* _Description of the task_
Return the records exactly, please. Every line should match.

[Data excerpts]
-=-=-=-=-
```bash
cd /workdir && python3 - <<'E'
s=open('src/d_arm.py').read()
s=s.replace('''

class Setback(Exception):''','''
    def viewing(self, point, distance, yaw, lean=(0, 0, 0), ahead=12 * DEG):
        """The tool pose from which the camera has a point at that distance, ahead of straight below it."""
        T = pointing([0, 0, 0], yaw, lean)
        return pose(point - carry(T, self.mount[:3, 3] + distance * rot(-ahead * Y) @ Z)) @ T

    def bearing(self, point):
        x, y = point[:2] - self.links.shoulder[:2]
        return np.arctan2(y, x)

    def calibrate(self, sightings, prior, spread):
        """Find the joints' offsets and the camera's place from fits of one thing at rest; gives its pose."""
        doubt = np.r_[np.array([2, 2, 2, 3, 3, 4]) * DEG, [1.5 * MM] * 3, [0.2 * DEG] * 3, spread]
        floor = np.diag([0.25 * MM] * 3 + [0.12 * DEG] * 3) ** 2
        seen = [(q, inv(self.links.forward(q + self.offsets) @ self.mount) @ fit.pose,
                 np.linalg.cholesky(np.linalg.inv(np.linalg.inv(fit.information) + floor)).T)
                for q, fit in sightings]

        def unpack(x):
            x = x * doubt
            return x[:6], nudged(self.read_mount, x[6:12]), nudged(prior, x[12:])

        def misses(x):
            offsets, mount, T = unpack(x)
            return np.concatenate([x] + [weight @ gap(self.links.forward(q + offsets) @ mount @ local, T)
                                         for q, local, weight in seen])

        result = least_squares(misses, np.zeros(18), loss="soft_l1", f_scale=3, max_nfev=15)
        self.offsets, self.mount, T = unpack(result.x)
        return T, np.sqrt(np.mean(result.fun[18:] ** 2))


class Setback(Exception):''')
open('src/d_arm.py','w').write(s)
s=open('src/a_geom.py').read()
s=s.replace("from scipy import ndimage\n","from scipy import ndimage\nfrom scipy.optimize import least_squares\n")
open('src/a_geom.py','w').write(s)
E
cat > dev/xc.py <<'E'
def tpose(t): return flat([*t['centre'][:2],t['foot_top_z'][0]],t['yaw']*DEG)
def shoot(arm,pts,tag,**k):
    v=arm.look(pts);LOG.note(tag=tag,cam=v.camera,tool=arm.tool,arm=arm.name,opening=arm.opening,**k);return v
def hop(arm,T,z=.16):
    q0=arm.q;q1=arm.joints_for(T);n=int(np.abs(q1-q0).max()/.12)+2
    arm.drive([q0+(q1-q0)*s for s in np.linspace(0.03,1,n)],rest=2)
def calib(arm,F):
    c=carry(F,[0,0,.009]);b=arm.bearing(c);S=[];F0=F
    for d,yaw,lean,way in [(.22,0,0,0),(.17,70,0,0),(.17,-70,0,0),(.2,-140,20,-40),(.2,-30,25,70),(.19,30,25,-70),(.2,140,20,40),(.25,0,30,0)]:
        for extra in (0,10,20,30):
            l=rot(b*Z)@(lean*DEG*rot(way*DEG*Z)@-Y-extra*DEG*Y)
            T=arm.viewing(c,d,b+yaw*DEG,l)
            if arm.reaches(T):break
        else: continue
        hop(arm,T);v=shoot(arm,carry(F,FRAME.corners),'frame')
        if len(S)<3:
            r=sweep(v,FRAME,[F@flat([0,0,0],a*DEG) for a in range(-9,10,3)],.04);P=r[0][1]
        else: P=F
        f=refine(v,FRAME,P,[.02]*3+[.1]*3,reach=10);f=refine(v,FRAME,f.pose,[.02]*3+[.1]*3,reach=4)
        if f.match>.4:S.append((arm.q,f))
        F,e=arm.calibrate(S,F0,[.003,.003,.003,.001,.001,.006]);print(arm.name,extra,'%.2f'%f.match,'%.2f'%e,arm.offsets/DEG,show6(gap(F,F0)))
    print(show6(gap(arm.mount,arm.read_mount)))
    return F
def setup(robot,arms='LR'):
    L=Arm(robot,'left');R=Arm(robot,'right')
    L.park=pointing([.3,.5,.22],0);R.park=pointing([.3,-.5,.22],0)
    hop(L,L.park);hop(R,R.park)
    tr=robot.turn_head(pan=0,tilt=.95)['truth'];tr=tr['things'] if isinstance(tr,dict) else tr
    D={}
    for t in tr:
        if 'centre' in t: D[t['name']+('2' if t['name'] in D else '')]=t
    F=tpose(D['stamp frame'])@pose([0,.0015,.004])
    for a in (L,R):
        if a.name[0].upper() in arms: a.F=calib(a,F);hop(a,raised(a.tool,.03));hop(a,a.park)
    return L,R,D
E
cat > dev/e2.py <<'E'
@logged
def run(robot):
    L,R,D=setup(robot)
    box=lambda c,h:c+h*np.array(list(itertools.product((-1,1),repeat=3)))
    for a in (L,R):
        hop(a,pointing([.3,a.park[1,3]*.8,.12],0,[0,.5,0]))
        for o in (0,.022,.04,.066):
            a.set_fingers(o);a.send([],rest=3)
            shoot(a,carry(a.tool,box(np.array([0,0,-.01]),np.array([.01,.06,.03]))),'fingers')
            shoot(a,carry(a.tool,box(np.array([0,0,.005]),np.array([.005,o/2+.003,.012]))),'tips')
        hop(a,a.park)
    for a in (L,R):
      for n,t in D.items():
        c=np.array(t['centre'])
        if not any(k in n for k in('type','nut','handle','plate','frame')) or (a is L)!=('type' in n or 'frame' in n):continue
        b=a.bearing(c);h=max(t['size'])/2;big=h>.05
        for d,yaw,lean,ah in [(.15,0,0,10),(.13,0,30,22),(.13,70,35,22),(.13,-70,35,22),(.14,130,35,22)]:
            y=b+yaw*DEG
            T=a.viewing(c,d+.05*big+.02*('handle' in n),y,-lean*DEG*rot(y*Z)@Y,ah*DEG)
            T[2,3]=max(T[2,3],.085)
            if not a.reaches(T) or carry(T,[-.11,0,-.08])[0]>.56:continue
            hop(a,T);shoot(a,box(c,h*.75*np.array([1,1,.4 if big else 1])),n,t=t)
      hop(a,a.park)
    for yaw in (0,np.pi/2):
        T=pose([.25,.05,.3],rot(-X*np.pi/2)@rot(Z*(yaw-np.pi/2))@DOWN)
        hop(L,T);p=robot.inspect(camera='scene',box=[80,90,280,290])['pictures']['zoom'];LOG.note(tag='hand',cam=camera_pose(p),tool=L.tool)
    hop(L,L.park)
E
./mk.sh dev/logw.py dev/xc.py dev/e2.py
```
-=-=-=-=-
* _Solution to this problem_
```bash
cd /workdir && python3 - <<'E'
s=open('src/d_arm.py').read()
s=s.replace('''

class Setback(Exception):''','''
    def viewing(self, point, distance, yaw, lean=(0, 0, 0), ahead=12 * DEG):
        """The tool pose from which the camera has a point at that distance, ahead of straight below it."""
        T = pointing([0, 0, 0], yaw, lean)
        return pose(point - carry(T, self.mount[:3, 3] + distance * rot(-ahead * Y) @ Z)) @ T

    def bearing(self, point):
        x, y = point[:2] - self.links.shoulder[:2]
        return np.arctan2(y, x)

    def calibrate(self, sightings, prior, spread):
        """Find the joints' offsets and the camera's place from fits of one thing at rest; gives its pose."""
        doubt = np.r_[np.array([2, 2, 2, 3, 3, 4]) * DEG, [1.5 * MM] * 3, [0.2 * DEG] * 3, spread]
        floor = np.diag([0.25 * MM] * 3 + [0.12 * DEG] * 3) ** 2
        seen = [(q, inv(self.links.forward(q + self.offsets) @ self.mount) @ fit.pose,
                 np.linalg.cholesky(np.linalg.inv(np.linalg.inv(fit.information) + floor)).T)
                for q, fit in sightings]

        def unpack(x):
            x = x * doubt
            return x[:6], nudged(self.read_mount, x[6:12]), nudged(prior, x[12:])

        def misses(x):
            offsets, mount, T = unpack(x)
            return np.concatenate([x] + [weight @ gap(self.links.forward(q + offsets) @ mount @ local, T)
                                         for q, local, weight in seen])

        result = least_squares(misses, np.zeros(18), loss="soft_l1", f_scale=3, max_nfev=15)
        self.offsets, self.mount, T = unpack(result.x)
        return T, np.sqrt(np.mean(result.fun[18:] ** 2))


class Setback(Exception):''')
open('src/d_arm.py','w').write(s)
s=open('src/a_geom.py').read()
s=s.replace("from scipy import ndimage\n","from scipy import ndimage\nfrom scipy.optimize import least_squares\n")
open('src/a_geom.py','w').write(s)
E
cat > dev/xc.py <<'E'
def tpose(t): return flat([*t['centre'][:2],t['foot_top_z'][0]],t['yaw']*DEG)
def shoot(arm,pts,tag,**k):
    v=arm.look(pts);LOG.note(tag=tag,cam=v.camera,tool=arm.tool,arm=arm.name,opening=arm.opening,**k);return v
def hop(arm,T,z=.16):
    q0=arm.q;q1=arm.joints_for(T);n=int(np.abs(q1-q0).max()/.12)+2
    arm.drive([q0+(q1-q0)*s for s in np.linspace(0.03,1,n)],rest=2)
def calib(arm,F):
    c=carry(F,[0,0,.009]);b=arm.bearing(c);S=[];F0=F
    for d,yaw,lean,way in [(.22,0,0,0),(.17,70,0,0),(.17,-70,0,0),(.2,-140,20,-40),(.2,-30,25,70),(.19,30,25,-70),(.2,140,20,40),(.25,0,30,0)]:
        for extra in (0,10,20,30):
            l=rot(b*Z)@(lean*DEG*rot(way*DEG*Z)@-Y-extra*DEG*Y)
            T=arm.viewing(c,d,b+yaw*DEG,l)
            if arm.reaches(T):break
        else: continue
        hop(arm,T);v=shoot(arm,carry(F,FRAME.corners),'frame')
        if len(S)<3:
            r=sweep(v,FRAME,[F@flat([0,0,0],a*DEG) for a in range(-9,10,3)],.04);P=r[0][1]
        else: P=F
        f=refine(v,FRAME,P,[.02]*3+[.1]*3,reach=10);f=refine(v,FRAME,f.pose,[.02]*3+[.1]*3,reach=4)
        if f.match>.4:S.append((arm.q,f))
        F,e=arm.calibrate(S,F0,[.003,.003,.003,.001,.001,.006]);print(arm.name,extra,'%.2f'%f.match,'%.2f'%e,arm.offsets/DEG,show6(gap(F,F0)))
    print(show6(gap(arm.mount,arm.read_mount)))
    return F
def setup(robot,arms='LR'):
    L=Arm(robot,'left');R=Arm(robot,'right')
    L.park=pointing([.3,.5,.22],0);R.park=pointing([.3,-.5,.22],0)
    hop(L,L.park);hop(R,R.park)
    tr=robot.turn_head(pan=0,tilt=.95)['truth'];tr=tr['things'] if isinstance(tr,dict) else tr
    D={}
    for t in tr:
        if 'centre' in t: D[t['name']+('2' if t['name'] in D else '')]=t
    F=tpose(D['stamp frame'])@pose([0,.0015,.004])
    for a in (L,R):
        if a.name[0].upper() in arms: a.F=calib(a,F);hop(a,raised(a.tool,.03));hop(a,a.park)
    return L,R,D
E
cat > dev/e2.py <<'E'
@logged
def run(robot):
    L,R,D=setup(robot)
    box=lambda c,h:c+h*np.array(list(itertools.product((-1,1),repeat=3)))
    for a in (L,R):
        hop(a,pointing([.3,a.park[1,3]*.8,.12],0,[0,.5,0]))
        for o in (0,.022,.04,.066):
            a.set_fingers(o);a.send([],rest=3)
            shoot(a,carry(a.tool,box(np.array([0,0,-.01]),np.array([.01,.06,.03]))),'fingers')
            shoot(a,carry(a.tool,box(np.array([0,0,.005]),np.array([.005,o/2+.003,.012]))),'tips')
        hop(a,a.park)
    for a in (L,R):
      for n,t in D.items():
        c=np.array(t['centre'])
        if not any(k in n for k in('type','nut','handle','plate','frame')) or (a is L)!=('type' in n or 'frame' in n):continue
        b=a.bearing(c);h=max(t['size'])/2;big=h>.05
        for d,yaw,lean,ah in [(.15,0,0,10),(.13,0,30,22),(.13,70,35,22),(.13,-70,35,22),(.14,130,35,22)]:
            y=b+yaw*DEG
            T=a.viewing(c,d+.05*big+.02*('handle' in n),y,-lean*DEG*rot(y*Z)@Y,ah*DEG)
            T[2,3]=max(T[2,3],.085)
            if not a.reaches(T) or carry(T,[-.11,0,-.08])[0]>.56:continue
            hop(a,T);shoot(a,box(c,h*.75*np.array([1,1,.4 if big else 1])),n,t=t)
      hop(a,a.park)
    for yaw in (0,np.pi/2):
        T=pose([.25,.05,.3],rot(-X*np.pi/2)@rot(Z*(yaw-np.pi/2))@DOWN)
        hop(L,T);p=robot.inspect(camera='scene',box=[80,90,280,290])['pictures']['zoom'];LOG.note(tag='hand',cam=camera_pose(p),tool=L.tool)
    hop(L,L.park)
E
./mk.sh dev/logw.py dev/xc.py dev/e2.py
```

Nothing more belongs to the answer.